As I started to pour more sewing-machine oil on the slide, I took a reflective moment to actually read the instructions on the four-ounce bottle.

Unique Tek.como

Premium
Weapons
Cleaner


  • Can be used safely indoors
  • Contains no oil or additives
  • Will not swell plastic
  • Non Flamable
  • Non-Toxic
  • Low Volatility
  • No Ammonia
  • Non Acidic
  • Non Corrosive

What I had been doing was 'lubricating' the slide and rails not with "Sewing Machine Oil", but with a cleaner.

The stuff cleaned all the crap from the slide/rail interface, but it decidedly did NOT lubricate it! I had been running the gun 'dry' for two weeks, and wondered why the slide was going 'Ker-CHUNK' all the time.

Sheepishly, I went back to my bag and dug into another pocket. Came out with a 1-ounce applicator-bottle of real sewing machine oil, oiled the slide and the rails (and used a 'snake' on the bore), wiped the gun dry on the outside, then went to the final stage where I ended up 9th out of 62 competitors with a 6.07 HF on CM 99-xxxx "Fast 'N Furious'. The gun ran perfectly.

Why wouldn't it? It was clean, OILed, and running on Some Other Dude's Ammo (S.O.D.A.).

The moral of this story (besides "just when you assumed you had done every stupid thing possible in IPSC ... you'll find a new way to be Stupid!"), is that you we I need to check your our my presumptions at the door in IPSC competition.

Dave Skinner once told me: "Oil is Good! We're working with machinery here, and you can't put too much oil on machinery -- the excess will run off."

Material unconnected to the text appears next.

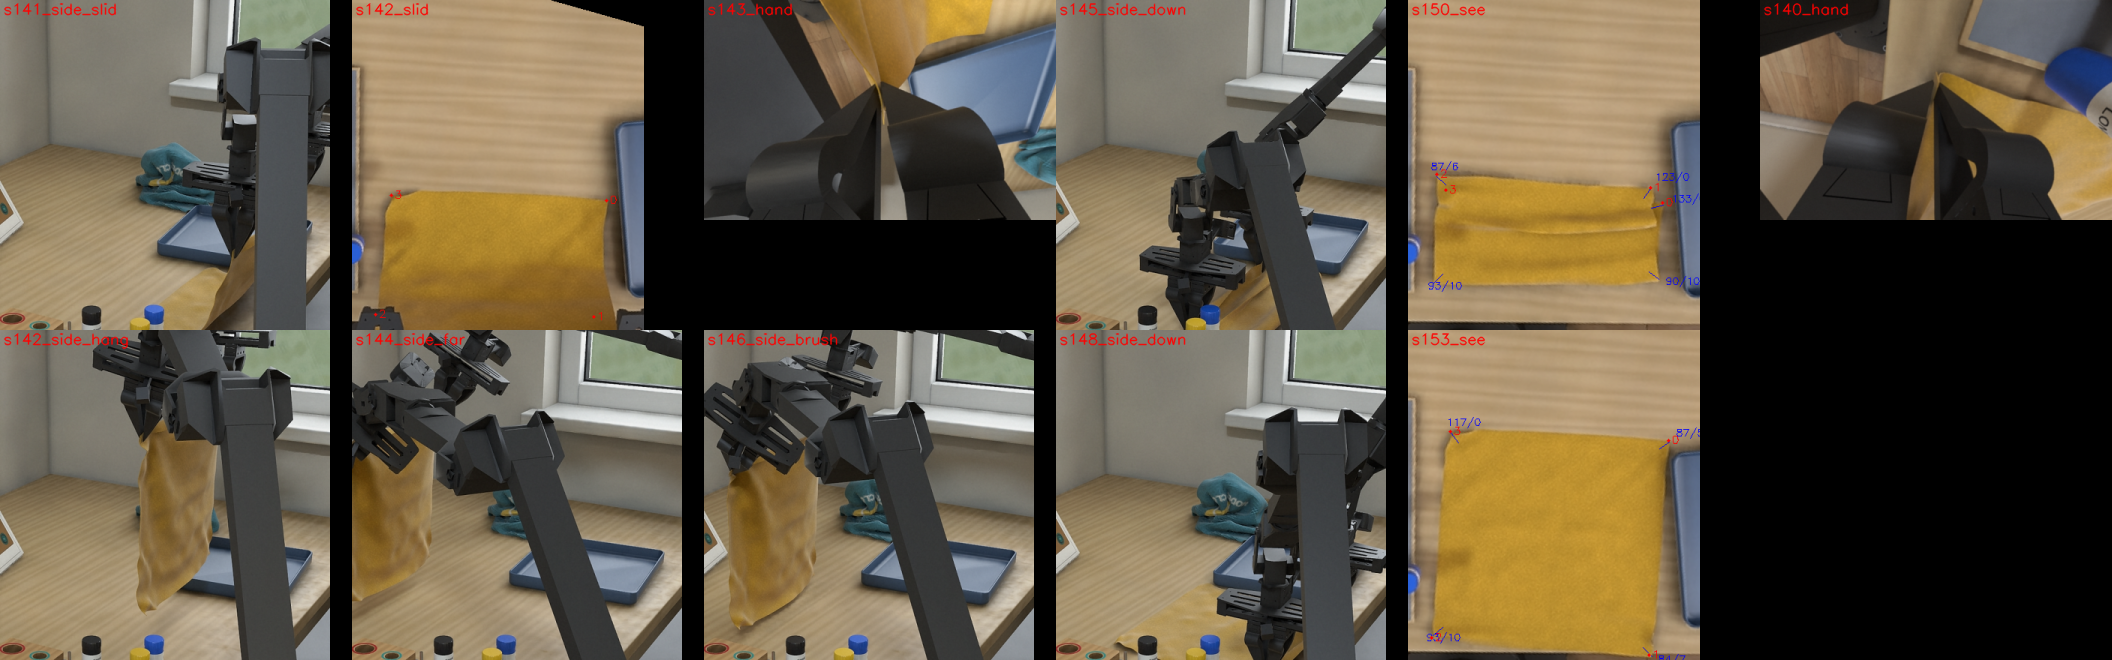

I apologise, Dave. You told me, I thought I had listened, but I forgot the Stupid Factor.

---

On the drive home, SWMBO and I talked about the match. She didn't shoot today; instead, she ran the camera. We talked about the interesting things we had seen, and I mentioned it was a shame that she missed the shot of Bill Sahlberg doing the "Rodeo Princess" wave as he slid in the deep gravel on Stage 5, trying to change direction faster than the pea-gravel would permit. It WOULD have been my headline news for the day. Without that footage, I would have to go with the "Seven-Ten" story.

"Well, it won't be the first time you've embarassed yourself in public!"

"Okay" I said; "The 'Naked Loops Dream'" story is the headline for today!"

It's good to own your blog.

Maybe SWMBO will be speaking to me again by this time next week.

PS: At least I got to shoot the whole last half of the match shooting Some Other Dude's Ammo!